The Presence and the Absence of the Holocaust in Contemporary Jewish American Literature: The Particularist and the Universalist Path in Addressing the Legacy of this European Disaster
Summary
This thesis focuses on the approach of the Holocaust in contemporary Jewish American literature. It explores the distinction made by literary scholar Alan L. Berger’s between “universalism” and “particularism” as the two main paths contemporary Jewish American writers take in approaching the Holocaust and its aftermath in their fiction. In this thesis, the work of authors Melvin Jules Bukiet, Thane Rosenbaum, Rachel Kadish, and Nathan Englander is analysed. The first section discusses theoretical notions such as Marianne Hirsch’s “postmemory” and Dominick LaCapra’s “the ethnics of empathy”. Subsequently, this terminology is used to discuss the theme of memory in regard to the Holocaust in Bukiet’s “Himmler’s Chickens” (1995) and Kadish’s “The Argument” (2003). The second section analyses short stories which deal as a prism through which to view experiences of deportation and discusses Rosenbaum’s “Cattle Car Complexes” (1999) and Englander’s “The Tumblers” (1999).
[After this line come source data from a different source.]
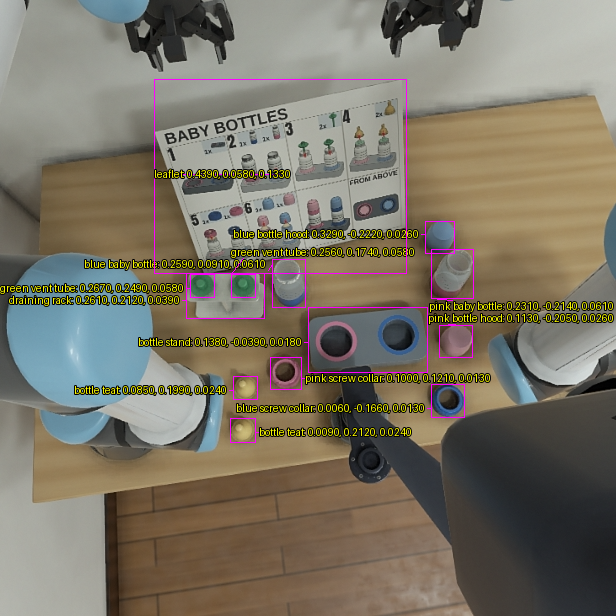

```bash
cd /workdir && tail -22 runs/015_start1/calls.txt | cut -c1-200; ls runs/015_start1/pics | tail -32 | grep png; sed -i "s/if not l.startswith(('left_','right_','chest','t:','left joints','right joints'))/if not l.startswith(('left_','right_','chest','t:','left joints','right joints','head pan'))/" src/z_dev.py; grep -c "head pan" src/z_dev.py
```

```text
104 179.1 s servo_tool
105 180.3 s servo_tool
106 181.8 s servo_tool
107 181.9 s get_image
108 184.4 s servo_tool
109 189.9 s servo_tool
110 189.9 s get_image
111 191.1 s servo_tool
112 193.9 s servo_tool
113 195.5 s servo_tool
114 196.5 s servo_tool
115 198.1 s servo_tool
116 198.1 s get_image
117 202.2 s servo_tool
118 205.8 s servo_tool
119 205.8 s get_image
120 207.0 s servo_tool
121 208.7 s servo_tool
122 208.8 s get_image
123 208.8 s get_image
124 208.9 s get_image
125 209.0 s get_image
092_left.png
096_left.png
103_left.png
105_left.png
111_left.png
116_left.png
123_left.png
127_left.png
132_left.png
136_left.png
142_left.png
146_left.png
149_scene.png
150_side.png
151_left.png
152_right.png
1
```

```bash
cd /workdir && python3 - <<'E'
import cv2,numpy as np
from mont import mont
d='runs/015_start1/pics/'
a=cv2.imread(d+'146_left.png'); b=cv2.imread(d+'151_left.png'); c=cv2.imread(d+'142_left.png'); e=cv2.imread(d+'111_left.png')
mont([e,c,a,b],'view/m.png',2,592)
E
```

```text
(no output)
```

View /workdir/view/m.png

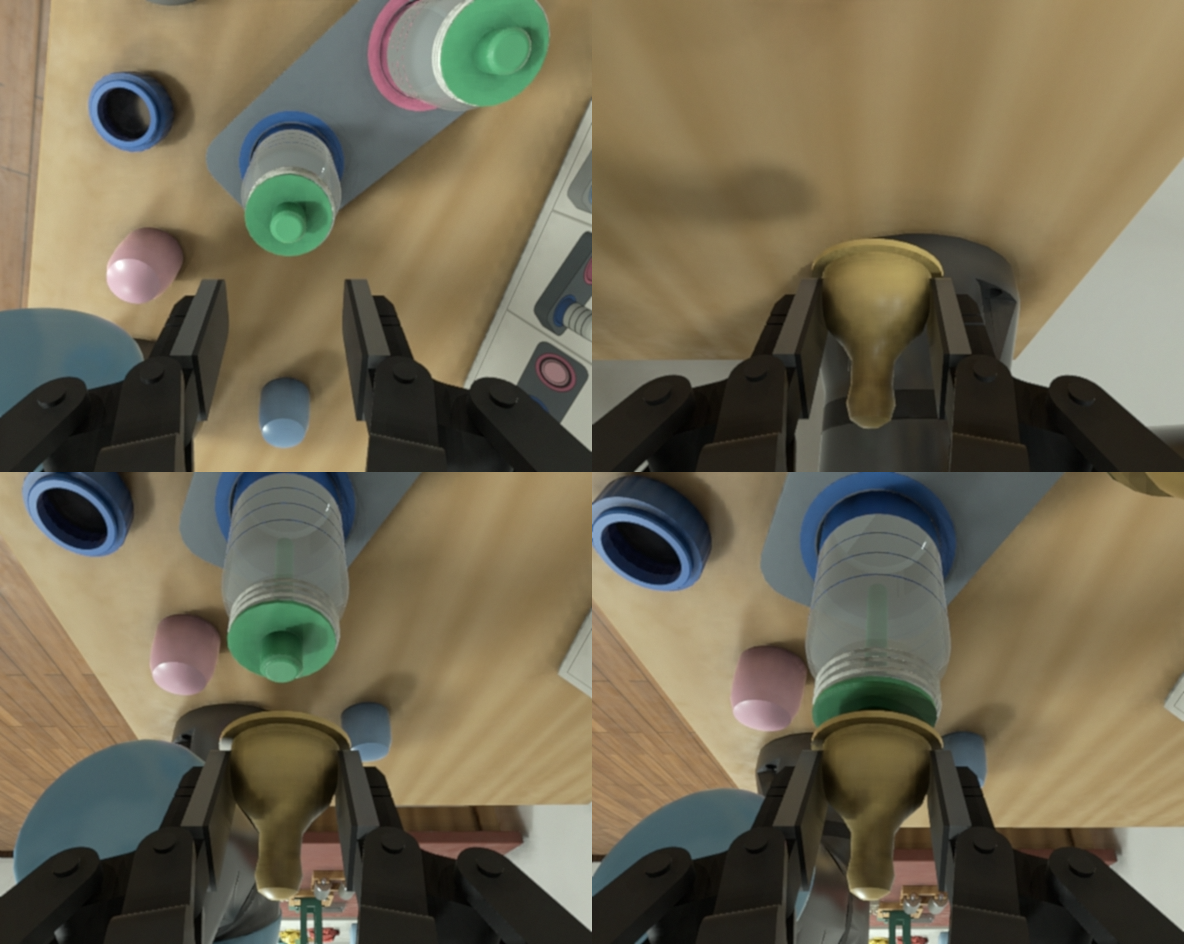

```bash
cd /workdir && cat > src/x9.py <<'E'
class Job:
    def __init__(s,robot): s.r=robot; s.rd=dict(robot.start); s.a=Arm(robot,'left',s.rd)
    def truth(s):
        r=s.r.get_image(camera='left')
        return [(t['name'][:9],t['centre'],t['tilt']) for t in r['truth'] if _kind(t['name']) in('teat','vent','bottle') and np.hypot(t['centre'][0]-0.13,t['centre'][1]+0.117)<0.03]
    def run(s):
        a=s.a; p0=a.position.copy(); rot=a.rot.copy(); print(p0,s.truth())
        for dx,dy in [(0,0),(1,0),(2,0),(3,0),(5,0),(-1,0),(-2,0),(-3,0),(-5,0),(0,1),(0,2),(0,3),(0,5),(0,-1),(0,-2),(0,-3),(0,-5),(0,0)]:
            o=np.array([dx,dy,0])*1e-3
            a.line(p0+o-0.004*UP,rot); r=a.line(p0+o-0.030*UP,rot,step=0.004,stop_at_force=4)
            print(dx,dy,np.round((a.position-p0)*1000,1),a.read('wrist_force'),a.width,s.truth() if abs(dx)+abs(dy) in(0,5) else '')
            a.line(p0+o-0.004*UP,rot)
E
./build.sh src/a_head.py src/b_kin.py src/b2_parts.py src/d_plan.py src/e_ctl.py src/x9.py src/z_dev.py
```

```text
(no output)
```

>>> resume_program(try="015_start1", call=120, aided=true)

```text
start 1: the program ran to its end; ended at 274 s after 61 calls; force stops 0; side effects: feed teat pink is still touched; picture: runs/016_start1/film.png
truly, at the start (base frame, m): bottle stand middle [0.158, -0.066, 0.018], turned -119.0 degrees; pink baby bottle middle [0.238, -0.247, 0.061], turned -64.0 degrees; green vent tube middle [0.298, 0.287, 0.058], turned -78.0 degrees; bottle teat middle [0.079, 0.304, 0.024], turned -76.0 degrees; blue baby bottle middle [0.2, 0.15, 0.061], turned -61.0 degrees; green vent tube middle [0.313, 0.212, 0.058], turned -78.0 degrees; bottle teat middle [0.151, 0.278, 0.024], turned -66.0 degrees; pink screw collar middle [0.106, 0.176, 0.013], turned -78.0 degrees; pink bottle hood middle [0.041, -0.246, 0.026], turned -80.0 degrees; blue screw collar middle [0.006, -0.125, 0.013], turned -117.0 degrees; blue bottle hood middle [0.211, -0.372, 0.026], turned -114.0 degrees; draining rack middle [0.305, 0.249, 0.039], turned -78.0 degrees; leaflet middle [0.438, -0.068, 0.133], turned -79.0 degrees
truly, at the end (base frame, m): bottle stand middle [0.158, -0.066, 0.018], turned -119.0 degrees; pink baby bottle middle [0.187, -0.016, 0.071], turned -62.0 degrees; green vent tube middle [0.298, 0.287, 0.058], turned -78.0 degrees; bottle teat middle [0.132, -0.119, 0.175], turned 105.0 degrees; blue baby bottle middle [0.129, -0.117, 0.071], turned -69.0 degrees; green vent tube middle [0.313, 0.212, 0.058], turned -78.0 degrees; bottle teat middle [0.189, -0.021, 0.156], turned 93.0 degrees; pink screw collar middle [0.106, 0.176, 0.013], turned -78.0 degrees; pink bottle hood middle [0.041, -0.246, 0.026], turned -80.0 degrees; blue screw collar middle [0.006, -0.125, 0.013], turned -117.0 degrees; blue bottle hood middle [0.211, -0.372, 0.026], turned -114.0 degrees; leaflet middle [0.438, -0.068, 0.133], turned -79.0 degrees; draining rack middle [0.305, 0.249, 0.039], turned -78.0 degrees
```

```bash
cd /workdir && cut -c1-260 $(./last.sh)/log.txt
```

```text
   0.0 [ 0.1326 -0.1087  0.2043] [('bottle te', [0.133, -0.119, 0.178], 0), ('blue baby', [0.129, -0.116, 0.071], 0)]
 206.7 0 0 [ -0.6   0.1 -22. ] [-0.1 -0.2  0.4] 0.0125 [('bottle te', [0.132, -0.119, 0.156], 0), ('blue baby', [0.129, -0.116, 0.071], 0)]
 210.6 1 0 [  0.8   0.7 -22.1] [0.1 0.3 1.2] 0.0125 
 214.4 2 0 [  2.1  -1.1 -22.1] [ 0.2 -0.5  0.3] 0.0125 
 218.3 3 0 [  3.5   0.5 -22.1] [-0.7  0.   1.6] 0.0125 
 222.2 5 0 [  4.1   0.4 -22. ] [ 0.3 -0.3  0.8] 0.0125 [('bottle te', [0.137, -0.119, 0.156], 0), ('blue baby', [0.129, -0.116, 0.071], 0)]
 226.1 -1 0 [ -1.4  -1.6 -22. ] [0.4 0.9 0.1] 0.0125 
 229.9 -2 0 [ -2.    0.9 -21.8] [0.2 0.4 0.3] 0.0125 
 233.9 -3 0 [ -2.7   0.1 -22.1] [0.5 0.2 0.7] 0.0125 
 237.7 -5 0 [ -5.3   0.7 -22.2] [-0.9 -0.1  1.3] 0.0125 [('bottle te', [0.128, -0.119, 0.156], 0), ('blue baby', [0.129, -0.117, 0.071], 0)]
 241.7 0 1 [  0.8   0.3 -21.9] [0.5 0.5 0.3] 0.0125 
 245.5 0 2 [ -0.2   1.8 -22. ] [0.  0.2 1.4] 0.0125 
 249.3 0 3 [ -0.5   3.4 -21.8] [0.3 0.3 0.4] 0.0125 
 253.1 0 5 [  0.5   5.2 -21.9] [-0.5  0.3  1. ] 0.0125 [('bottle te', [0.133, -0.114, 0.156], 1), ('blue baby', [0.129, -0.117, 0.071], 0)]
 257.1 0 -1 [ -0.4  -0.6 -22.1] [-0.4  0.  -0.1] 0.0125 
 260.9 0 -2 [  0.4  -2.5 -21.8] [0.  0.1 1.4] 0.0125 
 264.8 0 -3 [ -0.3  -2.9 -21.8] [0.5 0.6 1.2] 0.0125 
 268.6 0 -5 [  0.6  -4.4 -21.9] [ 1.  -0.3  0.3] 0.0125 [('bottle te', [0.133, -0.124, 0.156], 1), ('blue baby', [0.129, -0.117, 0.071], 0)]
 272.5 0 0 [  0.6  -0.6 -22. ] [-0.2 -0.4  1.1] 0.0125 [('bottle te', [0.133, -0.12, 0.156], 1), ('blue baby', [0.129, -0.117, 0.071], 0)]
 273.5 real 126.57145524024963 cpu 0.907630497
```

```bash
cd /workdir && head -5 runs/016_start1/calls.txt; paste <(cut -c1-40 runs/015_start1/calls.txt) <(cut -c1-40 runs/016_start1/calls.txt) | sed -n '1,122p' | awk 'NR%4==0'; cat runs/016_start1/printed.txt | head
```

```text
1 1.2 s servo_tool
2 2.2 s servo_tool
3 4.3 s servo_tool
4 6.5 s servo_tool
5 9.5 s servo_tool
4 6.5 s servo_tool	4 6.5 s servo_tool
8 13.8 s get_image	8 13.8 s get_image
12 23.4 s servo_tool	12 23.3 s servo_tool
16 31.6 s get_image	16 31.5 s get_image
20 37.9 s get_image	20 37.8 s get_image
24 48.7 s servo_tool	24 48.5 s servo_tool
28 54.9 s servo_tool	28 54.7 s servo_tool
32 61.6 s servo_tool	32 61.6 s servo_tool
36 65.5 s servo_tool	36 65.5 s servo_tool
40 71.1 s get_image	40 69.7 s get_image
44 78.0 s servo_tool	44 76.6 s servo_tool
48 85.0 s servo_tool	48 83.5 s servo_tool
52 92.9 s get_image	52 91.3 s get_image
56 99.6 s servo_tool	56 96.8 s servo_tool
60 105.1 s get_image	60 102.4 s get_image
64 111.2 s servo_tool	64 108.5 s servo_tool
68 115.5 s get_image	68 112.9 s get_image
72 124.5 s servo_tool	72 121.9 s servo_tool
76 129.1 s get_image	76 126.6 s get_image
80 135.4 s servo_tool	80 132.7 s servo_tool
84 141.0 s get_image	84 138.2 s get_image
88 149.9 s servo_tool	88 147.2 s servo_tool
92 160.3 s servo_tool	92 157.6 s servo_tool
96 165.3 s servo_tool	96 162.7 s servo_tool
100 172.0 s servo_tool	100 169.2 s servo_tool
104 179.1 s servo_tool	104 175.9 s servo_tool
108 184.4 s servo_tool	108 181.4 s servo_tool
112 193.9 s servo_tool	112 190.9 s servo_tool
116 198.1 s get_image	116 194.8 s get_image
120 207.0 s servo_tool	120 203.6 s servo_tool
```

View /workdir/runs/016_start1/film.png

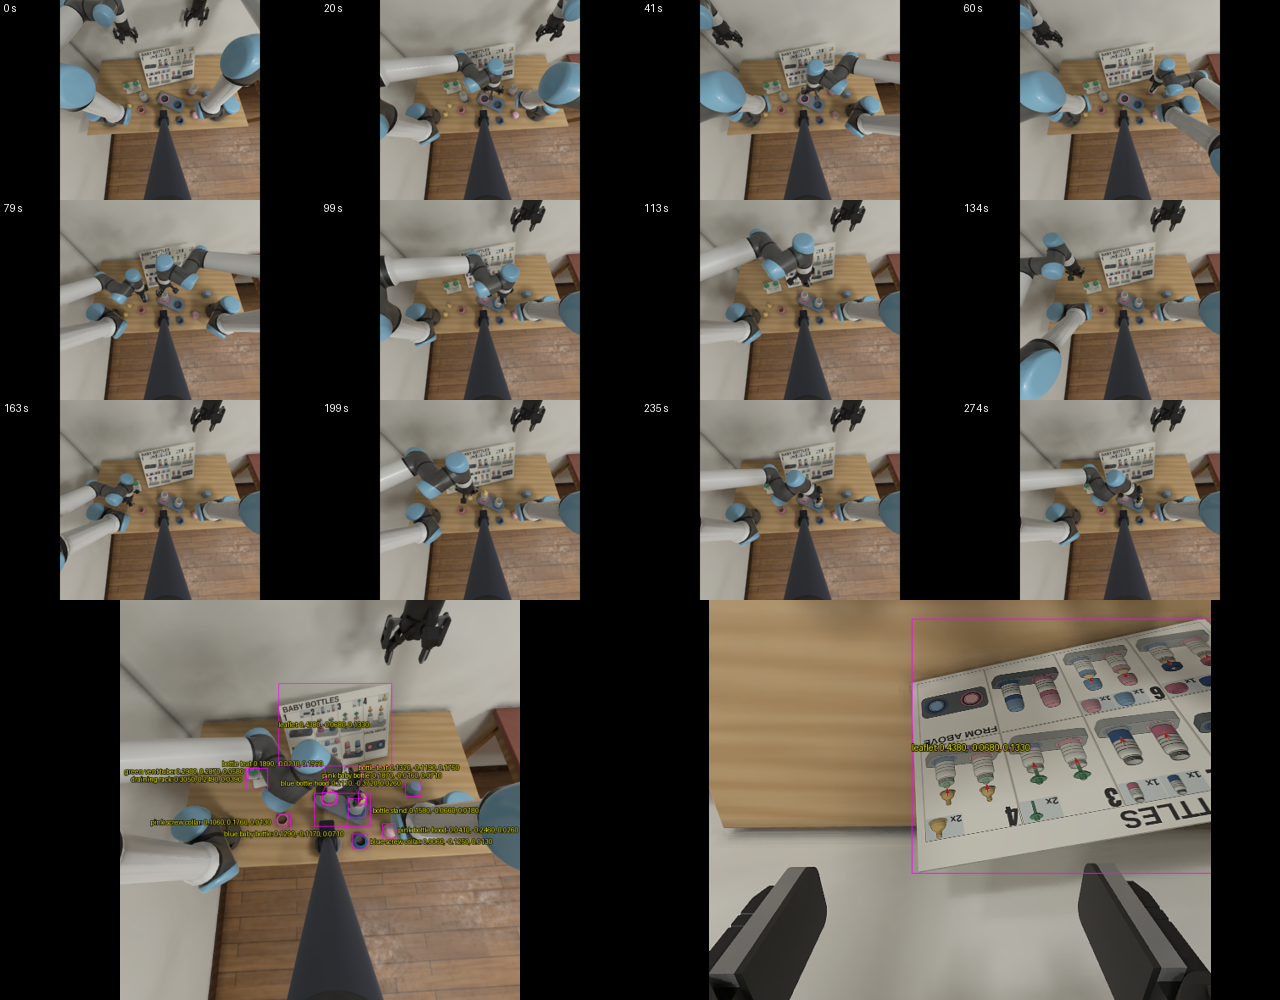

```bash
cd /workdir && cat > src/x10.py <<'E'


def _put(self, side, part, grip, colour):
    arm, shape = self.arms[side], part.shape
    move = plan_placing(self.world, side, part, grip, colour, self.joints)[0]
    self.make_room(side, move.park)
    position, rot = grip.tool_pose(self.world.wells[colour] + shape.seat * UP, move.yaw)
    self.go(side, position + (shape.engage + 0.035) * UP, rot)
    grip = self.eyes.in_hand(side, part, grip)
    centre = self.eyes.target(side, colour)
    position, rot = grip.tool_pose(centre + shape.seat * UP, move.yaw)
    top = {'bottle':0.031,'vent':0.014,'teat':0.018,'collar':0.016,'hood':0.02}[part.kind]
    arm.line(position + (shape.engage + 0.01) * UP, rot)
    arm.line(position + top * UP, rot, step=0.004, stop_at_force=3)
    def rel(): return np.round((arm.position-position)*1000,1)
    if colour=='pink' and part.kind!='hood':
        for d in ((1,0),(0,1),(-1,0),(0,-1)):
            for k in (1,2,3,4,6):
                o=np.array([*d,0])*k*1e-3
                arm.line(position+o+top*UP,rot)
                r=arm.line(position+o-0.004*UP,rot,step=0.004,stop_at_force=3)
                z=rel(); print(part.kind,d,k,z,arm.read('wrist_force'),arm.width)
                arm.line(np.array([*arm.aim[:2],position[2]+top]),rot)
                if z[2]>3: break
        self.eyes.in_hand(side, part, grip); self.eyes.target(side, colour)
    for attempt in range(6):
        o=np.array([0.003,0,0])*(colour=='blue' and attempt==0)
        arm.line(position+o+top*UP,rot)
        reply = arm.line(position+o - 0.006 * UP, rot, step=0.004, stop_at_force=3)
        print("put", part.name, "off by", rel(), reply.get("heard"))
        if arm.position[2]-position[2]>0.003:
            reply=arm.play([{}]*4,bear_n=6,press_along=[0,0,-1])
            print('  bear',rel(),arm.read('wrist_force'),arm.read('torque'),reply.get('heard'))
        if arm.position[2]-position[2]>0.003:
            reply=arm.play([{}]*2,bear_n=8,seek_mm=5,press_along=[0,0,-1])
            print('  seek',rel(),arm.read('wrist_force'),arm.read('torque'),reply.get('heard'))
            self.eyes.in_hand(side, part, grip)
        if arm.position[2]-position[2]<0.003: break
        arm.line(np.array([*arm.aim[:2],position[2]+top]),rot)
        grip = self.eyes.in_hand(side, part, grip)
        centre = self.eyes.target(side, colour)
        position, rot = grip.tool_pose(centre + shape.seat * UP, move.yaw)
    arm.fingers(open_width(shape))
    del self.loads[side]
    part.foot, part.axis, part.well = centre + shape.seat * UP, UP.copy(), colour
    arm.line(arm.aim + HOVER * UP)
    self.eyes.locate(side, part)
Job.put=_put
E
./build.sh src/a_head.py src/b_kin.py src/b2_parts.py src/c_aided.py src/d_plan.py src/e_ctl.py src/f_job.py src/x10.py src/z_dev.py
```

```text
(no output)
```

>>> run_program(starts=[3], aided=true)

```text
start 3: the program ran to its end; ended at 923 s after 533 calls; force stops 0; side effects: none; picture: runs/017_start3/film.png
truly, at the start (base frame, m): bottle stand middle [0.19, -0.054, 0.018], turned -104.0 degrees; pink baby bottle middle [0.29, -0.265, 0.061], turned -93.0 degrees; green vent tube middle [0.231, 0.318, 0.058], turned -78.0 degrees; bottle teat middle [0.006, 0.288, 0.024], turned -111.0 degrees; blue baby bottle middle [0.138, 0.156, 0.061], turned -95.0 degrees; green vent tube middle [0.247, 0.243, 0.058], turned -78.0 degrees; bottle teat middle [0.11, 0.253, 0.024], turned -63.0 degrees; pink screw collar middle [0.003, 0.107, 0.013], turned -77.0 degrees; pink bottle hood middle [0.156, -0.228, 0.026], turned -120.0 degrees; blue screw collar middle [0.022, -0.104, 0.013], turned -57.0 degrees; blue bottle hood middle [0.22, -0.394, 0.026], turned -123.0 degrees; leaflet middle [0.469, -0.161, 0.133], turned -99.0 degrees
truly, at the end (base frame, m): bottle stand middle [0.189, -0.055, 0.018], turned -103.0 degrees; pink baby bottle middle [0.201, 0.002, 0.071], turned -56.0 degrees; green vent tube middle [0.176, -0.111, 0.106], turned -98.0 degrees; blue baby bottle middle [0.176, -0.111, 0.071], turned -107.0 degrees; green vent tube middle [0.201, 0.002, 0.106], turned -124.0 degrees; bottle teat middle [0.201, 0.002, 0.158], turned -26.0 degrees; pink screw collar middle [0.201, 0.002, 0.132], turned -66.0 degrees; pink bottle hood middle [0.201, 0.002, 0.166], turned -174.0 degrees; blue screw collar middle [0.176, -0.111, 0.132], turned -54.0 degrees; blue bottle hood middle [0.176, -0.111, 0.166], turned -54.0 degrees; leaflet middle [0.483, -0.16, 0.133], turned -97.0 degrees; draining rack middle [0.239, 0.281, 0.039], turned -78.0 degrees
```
The final section brings the analyses of Bukiet’s and Rosenbaum’s stories, which have a more particularist view, and Kadish’s and Englander’s stories, which have a more universalist focus, together and draw a conclusion. Based on this conclusion, the final section provides insight in the strong presence of the Holocaust in contemporary Jewish American literature.